Israel: Hunderte Stellen in staatlicher Sendeanstalt gestrichen

Regierung von Netanjahu machte aus einer Reform die Schließung der Israel Broadcasting Authority / Weitere Teilnahme am ESC gefährdet

  • Oliver Eberhardt
  • Lesedauer: 3 Min.

Auf den ersten Blick ist alles wie immer: Wer das Radio einschaltet, hört dieselben Stimmen wie früher, im Fernsehen sind die Gesichter dieselben geblieben. »Aber jenseits der Kameras ist es leer geworden«, sagt Avraham Cohen vom Gewerkschaftsdachverband Histadruth: »Wir wissen noch nicht genau, wie viele Mitarbeiter des öffentlich-rechtlichen Rundfunks gefeuert wurden, aber es dürften 700, 800, vielleicht sogar 1000 sein.« Nach deutschen Maßstäben wäre das ungefähr mit der Schlecker-Pleite vergleichbar.

Nur dass es sich hier um einen Arbeitsplatzabbau mit Ansage und auf Geheiß der Regierung handelte: Denn die Raschuth HaSchidur, international bekannt unter der englischen Bezeichnung Israel Broadcasting Authority (IBA), galt als teuer, als ineffizient und die Qualität der acht Radio- und weiteren Fernsehprogramme war umstritten. Manchen, darunter auch Regierungschef Benjamin Netanjahu, waren die Nachrichten zu linkslastig, andere monierten die geringen Marktanteile, forderten modernere Formate.
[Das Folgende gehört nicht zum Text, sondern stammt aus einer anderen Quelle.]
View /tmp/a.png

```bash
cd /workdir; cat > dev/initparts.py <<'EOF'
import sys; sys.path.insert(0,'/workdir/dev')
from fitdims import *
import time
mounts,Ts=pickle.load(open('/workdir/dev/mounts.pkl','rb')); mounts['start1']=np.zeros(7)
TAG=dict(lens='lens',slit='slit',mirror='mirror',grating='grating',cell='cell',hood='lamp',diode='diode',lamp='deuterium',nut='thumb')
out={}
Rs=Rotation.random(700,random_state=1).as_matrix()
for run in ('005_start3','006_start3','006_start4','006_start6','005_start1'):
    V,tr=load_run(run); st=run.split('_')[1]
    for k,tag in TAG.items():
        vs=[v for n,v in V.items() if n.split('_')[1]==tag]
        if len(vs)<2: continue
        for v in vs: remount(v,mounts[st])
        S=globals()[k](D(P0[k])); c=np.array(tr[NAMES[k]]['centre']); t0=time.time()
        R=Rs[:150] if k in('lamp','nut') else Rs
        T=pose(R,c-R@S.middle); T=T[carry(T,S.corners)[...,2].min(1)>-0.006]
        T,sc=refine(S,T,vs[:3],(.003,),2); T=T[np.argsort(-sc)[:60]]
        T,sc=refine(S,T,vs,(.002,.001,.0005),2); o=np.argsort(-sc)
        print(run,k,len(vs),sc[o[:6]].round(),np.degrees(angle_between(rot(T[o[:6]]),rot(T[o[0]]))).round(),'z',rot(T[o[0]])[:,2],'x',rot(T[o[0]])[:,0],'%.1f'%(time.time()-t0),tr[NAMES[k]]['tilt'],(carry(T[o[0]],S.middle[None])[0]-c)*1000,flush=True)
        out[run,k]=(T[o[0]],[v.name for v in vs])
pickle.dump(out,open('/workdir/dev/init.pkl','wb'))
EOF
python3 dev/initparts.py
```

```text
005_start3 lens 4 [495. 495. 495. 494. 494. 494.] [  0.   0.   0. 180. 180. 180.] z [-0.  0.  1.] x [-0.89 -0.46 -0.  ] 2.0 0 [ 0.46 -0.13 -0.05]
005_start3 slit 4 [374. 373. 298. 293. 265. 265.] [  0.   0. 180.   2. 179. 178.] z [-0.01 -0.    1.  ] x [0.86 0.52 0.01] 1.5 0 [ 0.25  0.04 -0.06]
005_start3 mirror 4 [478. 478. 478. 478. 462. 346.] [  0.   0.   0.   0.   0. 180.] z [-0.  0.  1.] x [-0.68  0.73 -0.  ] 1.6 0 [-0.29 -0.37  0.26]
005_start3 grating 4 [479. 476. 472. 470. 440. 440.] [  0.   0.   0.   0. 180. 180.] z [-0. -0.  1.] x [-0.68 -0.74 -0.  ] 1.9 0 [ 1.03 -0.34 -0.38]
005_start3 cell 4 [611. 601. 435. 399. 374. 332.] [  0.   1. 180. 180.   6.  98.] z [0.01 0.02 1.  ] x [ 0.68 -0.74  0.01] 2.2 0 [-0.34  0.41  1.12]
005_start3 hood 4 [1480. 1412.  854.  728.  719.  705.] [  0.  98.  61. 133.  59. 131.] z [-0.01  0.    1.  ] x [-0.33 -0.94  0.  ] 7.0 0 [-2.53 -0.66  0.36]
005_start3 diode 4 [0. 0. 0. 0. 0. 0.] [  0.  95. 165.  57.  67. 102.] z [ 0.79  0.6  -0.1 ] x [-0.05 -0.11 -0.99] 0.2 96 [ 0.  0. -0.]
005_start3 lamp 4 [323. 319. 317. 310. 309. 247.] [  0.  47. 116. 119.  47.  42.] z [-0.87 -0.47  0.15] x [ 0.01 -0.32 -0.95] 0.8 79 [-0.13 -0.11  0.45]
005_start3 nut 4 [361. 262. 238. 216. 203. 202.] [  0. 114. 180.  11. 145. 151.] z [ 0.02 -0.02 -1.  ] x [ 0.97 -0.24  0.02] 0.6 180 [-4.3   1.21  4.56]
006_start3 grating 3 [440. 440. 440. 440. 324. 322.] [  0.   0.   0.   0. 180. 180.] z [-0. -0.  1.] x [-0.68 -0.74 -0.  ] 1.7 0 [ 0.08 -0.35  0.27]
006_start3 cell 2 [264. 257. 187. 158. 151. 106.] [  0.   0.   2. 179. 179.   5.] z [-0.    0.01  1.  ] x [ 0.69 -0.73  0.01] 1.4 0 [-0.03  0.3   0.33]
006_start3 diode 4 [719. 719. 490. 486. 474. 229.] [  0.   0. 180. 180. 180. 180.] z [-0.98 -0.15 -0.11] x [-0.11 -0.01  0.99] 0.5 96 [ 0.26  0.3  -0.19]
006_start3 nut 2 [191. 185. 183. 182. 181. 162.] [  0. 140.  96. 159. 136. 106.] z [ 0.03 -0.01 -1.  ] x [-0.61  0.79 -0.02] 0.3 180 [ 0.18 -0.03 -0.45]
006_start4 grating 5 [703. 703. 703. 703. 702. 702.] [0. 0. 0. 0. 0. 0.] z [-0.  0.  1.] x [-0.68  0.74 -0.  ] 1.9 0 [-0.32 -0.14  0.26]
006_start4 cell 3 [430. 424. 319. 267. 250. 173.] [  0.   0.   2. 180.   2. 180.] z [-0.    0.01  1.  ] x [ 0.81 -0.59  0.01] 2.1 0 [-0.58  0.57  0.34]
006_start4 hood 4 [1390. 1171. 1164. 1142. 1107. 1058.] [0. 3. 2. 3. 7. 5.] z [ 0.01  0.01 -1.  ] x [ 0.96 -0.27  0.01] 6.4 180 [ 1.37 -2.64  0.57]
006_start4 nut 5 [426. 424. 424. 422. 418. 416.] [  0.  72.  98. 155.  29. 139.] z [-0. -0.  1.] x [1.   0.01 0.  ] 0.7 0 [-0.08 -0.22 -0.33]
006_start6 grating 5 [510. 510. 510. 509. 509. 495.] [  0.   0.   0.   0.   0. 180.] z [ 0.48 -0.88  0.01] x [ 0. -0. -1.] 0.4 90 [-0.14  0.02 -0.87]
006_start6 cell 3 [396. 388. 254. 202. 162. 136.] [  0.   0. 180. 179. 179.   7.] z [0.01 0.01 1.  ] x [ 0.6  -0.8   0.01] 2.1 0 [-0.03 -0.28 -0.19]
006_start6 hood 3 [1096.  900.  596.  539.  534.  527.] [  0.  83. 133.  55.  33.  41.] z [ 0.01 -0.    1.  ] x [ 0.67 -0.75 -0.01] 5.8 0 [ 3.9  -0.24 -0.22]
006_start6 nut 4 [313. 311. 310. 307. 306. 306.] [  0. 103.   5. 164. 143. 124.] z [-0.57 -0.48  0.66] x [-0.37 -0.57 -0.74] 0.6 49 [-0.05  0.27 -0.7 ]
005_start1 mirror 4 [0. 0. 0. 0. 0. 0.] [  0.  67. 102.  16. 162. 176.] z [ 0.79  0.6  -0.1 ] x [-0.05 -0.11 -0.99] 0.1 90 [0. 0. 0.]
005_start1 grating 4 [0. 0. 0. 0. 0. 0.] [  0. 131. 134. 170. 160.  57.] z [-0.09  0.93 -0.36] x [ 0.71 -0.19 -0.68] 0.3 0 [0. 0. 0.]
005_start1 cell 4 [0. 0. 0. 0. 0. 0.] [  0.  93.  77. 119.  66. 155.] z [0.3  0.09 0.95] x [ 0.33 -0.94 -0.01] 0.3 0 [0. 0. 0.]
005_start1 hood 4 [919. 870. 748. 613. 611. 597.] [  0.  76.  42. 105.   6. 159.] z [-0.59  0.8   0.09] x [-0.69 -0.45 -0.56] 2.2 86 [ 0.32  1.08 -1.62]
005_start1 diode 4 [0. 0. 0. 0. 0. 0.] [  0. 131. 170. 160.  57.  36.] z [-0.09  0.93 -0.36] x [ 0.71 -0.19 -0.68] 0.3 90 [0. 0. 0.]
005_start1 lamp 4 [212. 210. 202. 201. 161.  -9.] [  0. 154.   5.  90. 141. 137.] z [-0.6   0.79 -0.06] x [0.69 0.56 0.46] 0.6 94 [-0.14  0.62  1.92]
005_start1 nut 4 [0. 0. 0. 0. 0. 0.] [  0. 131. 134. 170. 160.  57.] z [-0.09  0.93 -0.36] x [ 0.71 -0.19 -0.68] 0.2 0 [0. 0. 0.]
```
Drei Jahre lang wurde über die Reform gestritten, dann vereinbart, dass die IBA durch eine völlig neue Anstalt namens Kan (Hier) ersetzt wird. Dass es dennoch so lange dauerte, lag daran, dass Netanjahu versuchte, die journalistischen Formate gleich ganz unter Kontrolle der Regierung zu bringen. Zunächst blockierte er den für Anfang Januar geplanten Sendestart von Kan. Dann setzte er im April bei seinen Koalitionspartnern die Auslagerung der Redaktion in ein eigenständiges Unternehmen durch, was der Regierung die Möglichkeit geben würde, direkten Einfluss auf Personalentscheidungen zu nehmen.

Und dann ging alles ganz schnell: Wenige Stunden, bevor sich der israelische Sänger Imri Ziv für das Finale des Eurovision Song Contests qualifizierte, erfuhr die Redaktion von Mabat, der israelischen Version der Tagesthemen, dass die nächste Sendung die letzte sein werde. Während des ESC verabschiedete sich der israelische Punktesprecher Ofer Nachschon dann mit emotionalen Worten vom internationalen Publikum.

Denn Kan ist kein Mitglied der Europäischen Rundfunkunion EBU, die den ESC veranstaltet. Gewerkschaft und ehemaligen IBA-Mitarbeitern wäre es lieb, wenn das auch vorläufig so bliebe: Es geht um Arbeitsplätze, aber auch um Inhalte. Der ehemalige IBA-Betriebsrat bezweifelt, dass Kan so viel billiger sein wird als die Vorgängersender; vor allem werde er abhängiger von der Politik sein. Denn selbst wenn der Oberste Gerichtshof, wo gerade gegen die Auslagerung der Nachrichtenagentur geklagt wird, diesen Schritt am Ende verbieten sollte: Mangels Personal wird die Redaktion einen Großteil des Programms bei externen Produktionsfirmen in Auftrag geben müssen, die wiederum hohe Preise verlangen, und freie Mitarbeiter - viele davon ex-IBA-Redakteure - zu meist prekären Bedingungen beschäftigen.

Und so hofft man nun darauf, dass die EBU ihre Statuten durchsetzt. Die sehen vor, dass alle Mitgliedssender eigene Nachrichtenredaktionen haben und journalistisch unabhängig sind. Denn der ESC wird in Israel durchaus ernst genommen; das Statement von Punktesprecher Nachschon während der Sendung erregte Aufsehen: 1973 trat man erstmals an, um das nach dem Sechs-Tage- und dem Jom Kippur-Krieg in der Öffentlichkeit sehr tief sitzende Gefühl der internationalen Isolation zu durchbrechen. Mehrmals war der ESC auch im Parlament Thema, mussten sich die zuständigen Mitarbeiter für die Beitragsauswahl rechtfertigen.

Dass sich die Rundfunkunion, wie von Mitarbeitern und Gewerkschaft gefordert, gegen eine Aufnahme sperren, gar Druck ausüben wird, ist unwahrscheinlich - schon deshalb, weil sich unter den Mitgliedssendern auch Stationen aus Ägypten, Libyen oder Belarus befinden, die weit von jeglicher Unabhängigkeit entfernt sind.